On almost every metric, Britain is less boozy than it was in 2005. And yet here's the spin we get from the
BBC:
Adults aged over 45 are three times as likely to drink alcohol every day as those aged under 45, results of a lifestyle survey suggest.
That older people drink more often than younger people
is not news. Look back at those charts. In 2005, only 10% of men aged 16-24 drank 5 days or more in the week before interview, compared with 18%, 28%, and 26% for those aged 25-44, 45-64, and 65+. Women's drinking shows a similar progression (5%, 11%, 17%, 14%).
Although younger adults were less likely to drink every day, the survey suggests that they were more likely to binge drink than older adults.
...
The survey also found that men tended to drink more often than women
Shocking!
Never mind 2005, what about the difference between 2009 and 2010? Overall, alcohol consumption fell by 3%. It fell 11% for those aged 16-24; 1% for 25-44; 4% for 45-64; and 1% for 65 and over. So even compared to last year, we're drinking less. If the BBC were honest and unbiased, their headline would have read "Alcohol consumption continues to fall". But as Chris Snowdon says, that wouldn't help the campaign for minimum pricing (which seems to have
finally succeeded).
It's bad enough that we suffer propaganda from a bunch of compulsorily-funded zealots at the BBC. But it seems that the compulsorily-funded statisticians at the ONS also believe that drinking is a problem, and that this is the government's business:
How the data are used and their importance
The Department of Health estimates that the harmful use of alcohol costs the National Health Service around £2.7bn a year1 and 7 per cent of all hospital admissions are alcohol related. Drinking can lead to over 40 medical conditions, including cancer, stroke, hypertension, liver disease and heart disease. Reducing the harm caused by alcohol is therefore a priority for the Government and the devolved administrations. The GHS/GLF is an important source for monitoring trends in alcohol consumption.
£2.7bn sounds like a lot. That's £2,700 million. So how does it compare with what the government collects in taxes on alcohol? Let's have a look at another report available from the ONS: the
Alcohol Duties Statistical Bulletin - December 2011:
Chart 1B shows 2011/12 year-to-date (April to February) Total Alcohol Receipts are £8,678m, which is £68m (0.8%) less than the same period in 2010/11.

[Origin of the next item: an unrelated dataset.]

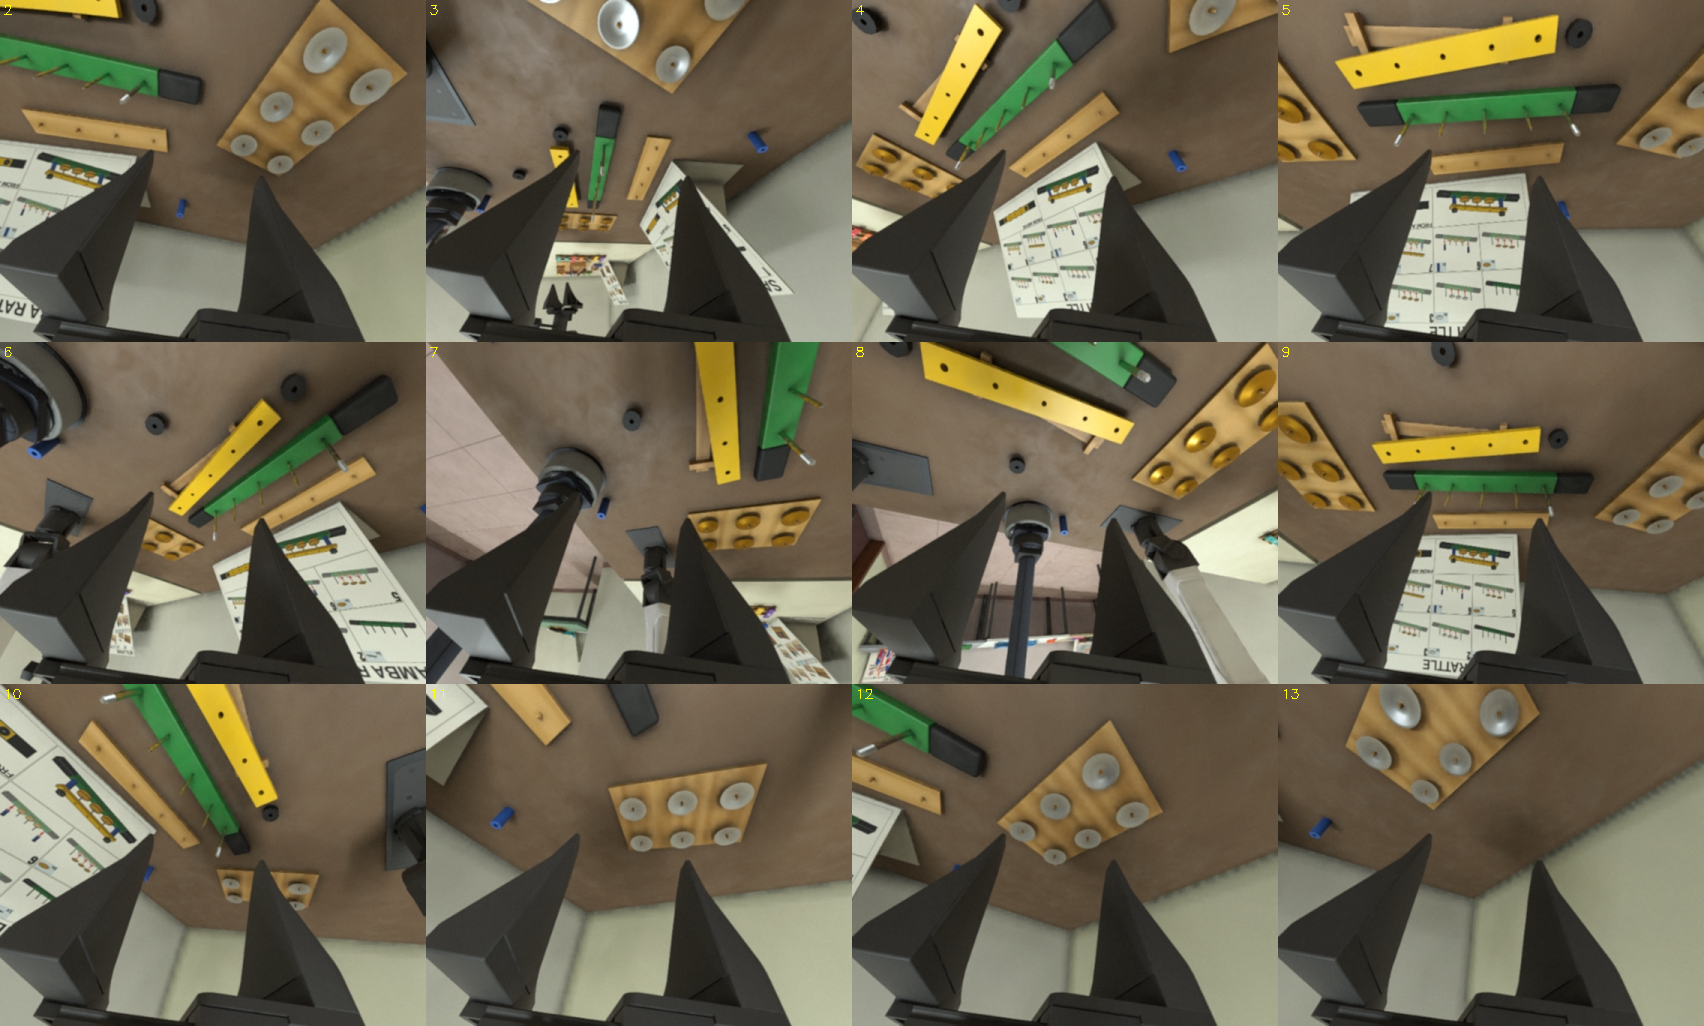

Now, I'm sure that "harmful use of alcohol" has costs to individuals and organisations other than the NHS, but only
public costs should concern the government. Do the non-NHS public costs really add up to £5.978 billion?
I don't know what's more disturbing - that the government churns out this propaganda, or that people believe it. Either way, it's enough to drive any sane person to drink.